同时,传统的“进城”故事是个体层面上的,这个人只在相对稳定秩序中的城市里游历了一番;而现代的“进城”故事则是整个社会层面上的,城与乡都处在变革之中,每个人的生存境遇都在发生变化。从这个意义上说,现代文学中阿Q的“进城”故事更接近传统的“进城”故事。当然,民国初年的城乡已经处于巨变之中,只是阿Q和他周围的人大多并不知晓而已。而祥子的“进城”故事,则更接近现代的“进城”故事,祥子是要在城市里生活下去的。他融入城市生活的种种努力,以及不断遭遇的挫败,直至精神上完全的堕落,正是现代“进城”故事中个体的典型境遇。

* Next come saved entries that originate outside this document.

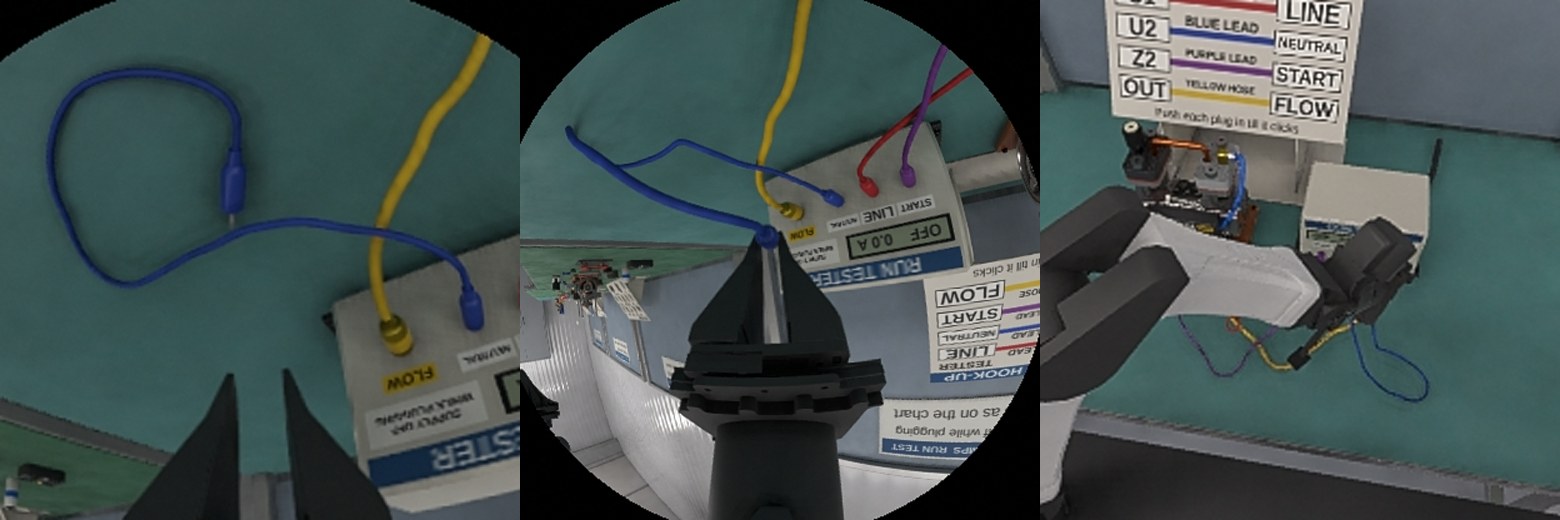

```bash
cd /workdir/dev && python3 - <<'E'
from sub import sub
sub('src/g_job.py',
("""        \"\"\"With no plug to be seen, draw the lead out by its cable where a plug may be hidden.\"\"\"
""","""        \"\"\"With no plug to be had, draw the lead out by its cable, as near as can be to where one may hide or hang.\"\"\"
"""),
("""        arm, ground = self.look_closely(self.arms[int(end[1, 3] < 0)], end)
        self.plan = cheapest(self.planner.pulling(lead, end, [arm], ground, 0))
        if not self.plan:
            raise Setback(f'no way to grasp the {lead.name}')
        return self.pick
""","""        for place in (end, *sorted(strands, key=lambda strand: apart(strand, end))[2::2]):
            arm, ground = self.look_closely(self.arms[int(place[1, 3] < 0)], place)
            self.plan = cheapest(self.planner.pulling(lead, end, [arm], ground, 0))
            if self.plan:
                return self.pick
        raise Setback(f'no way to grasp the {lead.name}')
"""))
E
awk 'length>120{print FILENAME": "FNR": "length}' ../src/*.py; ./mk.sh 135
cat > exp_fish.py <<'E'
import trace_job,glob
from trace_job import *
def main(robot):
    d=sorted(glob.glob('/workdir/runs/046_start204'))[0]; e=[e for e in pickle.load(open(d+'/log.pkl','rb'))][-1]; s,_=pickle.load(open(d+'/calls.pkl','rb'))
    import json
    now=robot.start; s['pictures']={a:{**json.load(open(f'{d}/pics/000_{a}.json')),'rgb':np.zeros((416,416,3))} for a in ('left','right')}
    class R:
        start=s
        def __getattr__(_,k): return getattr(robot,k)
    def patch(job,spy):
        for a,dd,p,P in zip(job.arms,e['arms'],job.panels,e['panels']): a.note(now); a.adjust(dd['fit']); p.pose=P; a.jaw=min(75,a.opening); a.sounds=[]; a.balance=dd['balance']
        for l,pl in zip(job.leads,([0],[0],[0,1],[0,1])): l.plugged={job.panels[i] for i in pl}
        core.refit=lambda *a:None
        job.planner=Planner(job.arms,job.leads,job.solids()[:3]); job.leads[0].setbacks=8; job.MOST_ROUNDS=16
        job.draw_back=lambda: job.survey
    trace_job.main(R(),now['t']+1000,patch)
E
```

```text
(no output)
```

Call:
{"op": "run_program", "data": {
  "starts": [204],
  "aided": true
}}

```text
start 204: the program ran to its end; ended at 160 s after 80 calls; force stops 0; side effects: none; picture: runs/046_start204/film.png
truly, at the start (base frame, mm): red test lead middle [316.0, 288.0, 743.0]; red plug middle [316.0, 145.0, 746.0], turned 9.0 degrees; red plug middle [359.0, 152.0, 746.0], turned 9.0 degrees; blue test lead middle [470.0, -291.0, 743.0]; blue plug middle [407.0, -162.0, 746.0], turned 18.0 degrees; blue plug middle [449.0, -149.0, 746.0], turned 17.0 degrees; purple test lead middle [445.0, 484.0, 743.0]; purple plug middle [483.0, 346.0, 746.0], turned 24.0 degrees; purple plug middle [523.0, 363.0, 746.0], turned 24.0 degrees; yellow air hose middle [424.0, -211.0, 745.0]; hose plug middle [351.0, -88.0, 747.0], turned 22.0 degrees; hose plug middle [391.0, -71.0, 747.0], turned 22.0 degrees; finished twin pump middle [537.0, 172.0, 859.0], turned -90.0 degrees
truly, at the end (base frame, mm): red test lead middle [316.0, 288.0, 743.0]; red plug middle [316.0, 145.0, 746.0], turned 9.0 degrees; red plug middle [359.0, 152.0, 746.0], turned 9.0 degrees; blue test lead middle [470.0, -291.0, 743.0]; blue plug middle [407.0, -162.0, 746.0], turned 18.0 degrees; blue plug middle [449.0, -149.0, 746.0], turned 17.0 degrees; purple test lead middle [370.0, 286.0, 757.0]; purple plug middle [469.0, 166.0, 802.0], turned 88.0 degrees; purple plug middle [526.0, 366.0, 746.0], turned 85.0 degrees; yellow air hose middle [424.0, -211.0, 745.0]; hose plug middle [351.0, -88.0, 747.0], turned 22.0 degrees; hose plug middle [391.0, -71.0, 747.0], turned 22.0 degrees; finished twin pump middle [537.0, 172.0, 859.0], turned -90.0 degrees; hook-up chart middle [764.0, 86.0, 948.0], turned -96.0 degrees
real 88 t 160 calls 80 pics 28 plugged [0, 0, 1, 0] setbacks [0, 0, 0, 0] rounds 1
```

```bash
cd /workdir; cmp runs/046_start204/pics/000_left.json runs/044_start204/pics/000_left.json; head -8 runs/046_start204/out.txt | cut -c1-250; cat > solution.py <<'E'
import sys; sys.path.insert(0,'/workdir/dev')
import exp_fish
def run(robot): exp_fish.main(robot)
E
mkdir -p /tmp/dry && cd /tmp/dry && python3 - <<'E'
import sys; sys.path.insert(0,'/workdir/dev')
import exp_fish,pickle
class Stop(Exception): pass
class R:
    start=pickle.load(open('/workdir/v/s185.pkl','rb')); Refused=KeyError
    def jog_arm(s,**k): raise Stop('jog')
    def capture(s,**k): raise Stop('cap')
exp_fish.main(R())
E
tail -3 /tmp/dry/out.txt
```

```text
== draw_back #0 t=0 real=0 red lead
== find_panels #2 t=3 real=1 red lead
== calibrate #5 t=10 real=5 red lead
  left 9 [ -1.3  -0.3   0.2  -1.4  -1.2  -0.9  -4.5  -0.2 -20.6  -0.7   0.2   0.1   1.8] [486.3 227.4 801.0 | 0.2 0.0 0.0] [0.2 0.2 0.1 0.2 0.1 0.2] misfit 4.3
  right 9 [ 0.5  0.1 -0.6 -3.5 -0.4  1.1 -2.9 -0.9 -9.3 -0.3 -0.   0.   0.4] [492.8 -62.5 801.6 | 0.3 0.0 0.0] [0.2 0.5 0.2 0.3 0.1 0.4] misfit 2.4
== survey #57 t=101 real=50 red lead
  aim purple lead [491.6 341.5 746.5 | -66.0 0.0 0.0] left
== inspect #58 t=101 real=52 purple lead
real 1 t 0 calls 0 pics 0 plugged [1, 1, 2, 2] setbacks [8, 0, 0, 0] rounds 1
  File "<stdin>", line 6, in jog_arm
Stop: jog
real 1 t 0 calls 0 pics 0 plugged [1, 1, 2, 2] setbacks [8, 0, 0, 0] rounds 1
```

不过,祥子所面对的北平城,是一个乡土文明意义上的城市。虎妞、刘四爷、小福子、众多的人力车夫以及大杂院里的居民们,仍旧生活在一种固有的城市秩序中。

与阿Q的“进城”故事、祥子的“进城”故事不同的是,作为当代中国“进城”故事开端的《我们夫妇之间》,则是一个典型的现代“进城”故事。新中国成立了,整个社会开始发生深刻的变化,每个人都处在身份转换、观念调整的过程中。小说的主人公李克进城之初,觉得就像回到了故乡一样,他原本打算给妻子做一个城市生活的“向导”,但是,城市生活本身已然发生了变化,他只有从固有的城市经验中走出来,才能解决家庭的问题。李克的妻子张同志进城后,则面临着如何克服自己的农村经验以适应城市生活的问题。小说中的其他人物也都面对着类似的境遇。保姆小娟来到李克家里帮着照顾孩子,一声“太太”,让李克的妻子紧张万分,她让小娟叫自己“张同志”,并且像姐妹一样帮助小娟学习文化知识,而小娟是不太适应这种变化的,毕竟,她更习惯于传统的“老妈子房”传授的东西。小说中的所有人都似乎从固有的秩序中脱离出来,一切都在变化,一切都在重组。正如马克思所说的,现代社会“一切坚固的东西都烟消云散了”。作为当代中国“进城”故事开端的《我们夫妇之间》,其复杂性首先就表现为整个社会的“进城”。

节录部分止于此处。